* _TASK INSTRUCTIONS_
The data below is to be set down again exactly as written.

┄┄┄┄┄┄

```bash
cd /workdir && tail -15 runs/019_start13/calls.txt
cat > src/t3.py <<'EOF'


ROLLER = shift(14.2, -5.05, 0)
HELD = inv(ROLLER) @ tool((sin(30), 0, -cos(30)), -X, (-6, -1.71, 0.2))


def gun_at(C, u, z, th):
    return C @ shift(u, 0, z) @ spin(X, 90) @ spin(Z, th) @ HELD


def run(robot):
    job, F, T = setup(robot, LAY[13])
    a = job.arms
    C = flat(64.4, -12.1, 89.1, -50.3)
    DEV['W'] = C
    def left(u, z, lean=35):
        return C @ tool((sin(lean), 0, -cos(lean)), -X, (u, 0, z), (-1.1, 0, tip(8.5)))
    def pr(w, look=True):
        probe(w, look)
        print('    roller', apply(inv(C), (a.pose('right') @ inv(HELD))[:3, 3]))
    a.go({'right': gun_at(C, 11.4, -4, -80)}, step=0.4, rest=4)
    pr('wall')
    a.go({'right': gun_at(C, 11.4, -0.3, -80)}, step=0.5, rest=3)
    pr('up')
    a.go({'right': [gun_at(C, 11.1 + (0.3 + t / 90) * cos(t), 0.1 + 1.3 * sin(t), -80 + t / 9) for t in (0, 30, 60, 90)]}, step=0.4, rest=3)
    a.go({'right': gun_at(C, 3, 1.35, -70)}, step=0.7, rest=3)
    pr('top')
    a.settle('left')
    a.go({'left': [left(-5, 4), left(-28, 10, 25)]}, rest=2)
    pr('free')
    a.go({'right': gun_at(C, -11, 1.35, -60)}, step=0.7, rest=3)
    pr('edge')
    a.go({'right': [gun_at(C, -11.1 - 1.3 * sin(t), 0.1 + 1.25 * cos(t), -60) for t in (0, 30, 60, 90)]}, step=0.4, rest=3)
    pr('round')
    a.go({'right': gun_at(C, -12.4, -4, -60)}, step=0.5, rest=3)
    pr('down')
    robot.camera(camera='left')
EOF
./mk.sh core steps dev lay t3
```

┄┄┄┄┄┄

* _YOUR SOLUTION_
```bash
cd /workdir && tail -15 runs/019_start13/calls.txt
cat > src/t3.py <<'EOF'


ROLLER = shift(14.2, -5.05, 0)
HELD = inv(ROLLER) @ tool((sin(30), 0, -cos(30)), -X, (-6, -1.71, 0.2))


def gun_at(C, u, z, th):
    return C @ shift(u, 0, z) @ spin(X, 90) @ spin(Z, th) @ HELD


def run(robot):
    job, F, T = setup(robot, LAY[13])
    a = job.arms
    C = flat(64.4, -12.1, 89.1, -50.3)
    DEV['W'] = C
    def left(u, z, lean=35):
        return C @ tool((sin(lean), 0, -cos(lean)), -X, (u, 0, z), (-1.1, 0, tip(8.5)))
    def pr(w, look=True):
        probe(w, look)
        print('    roller', apply(inv(C), (a.pose('right') @ inv(HELD))[:3, 3]))
    a.go({'right': gun_at(C, 11.4, -4, -80)}, step=0.4, rest=4)
    pr('wall')
    a.go({'right': gun_at(C, 11.4, -0.3, -80)}, step=0.5, rest=3)
    pr('up')
    a.go({'right': [gun_at(C, 11.1 + (0.3 + t / 90) * cos(t), 0.1 + 1.3 * sin(t), -80 + t / 9) for t in (0, 30, 60, 90)]}, step=0.4, rest=3)
    a.go({'right': gun_at(C, 3, 1.35, -70)}, step=0.7, rest=3)
    pr('top')
    a.settle('left')
    a.go({'left': [left(-5, 4), left(-28, 10, 25)]}, rest=2)
    pr('free')
    a.go({'right': gun_at(C, -11, 1.35, -60)}, step=0.7, rest=3)
    pr('edge')
    a.go({'right': [gun_at(C, -11.1 - 1.3 * sin(t), 0.1 + 1.25 * cos(t), -60) for t in (0, 30, 60, 90)]}, step=0.4, rest=3)
    pr('round')
    a.go({'right': gun_at(C, -12.4, -4, -60)}, step=0.5, rest=3)
    pr('down')
    robot.camera(camera='left')
EOF
./mk.sh core steps dev lay t3
```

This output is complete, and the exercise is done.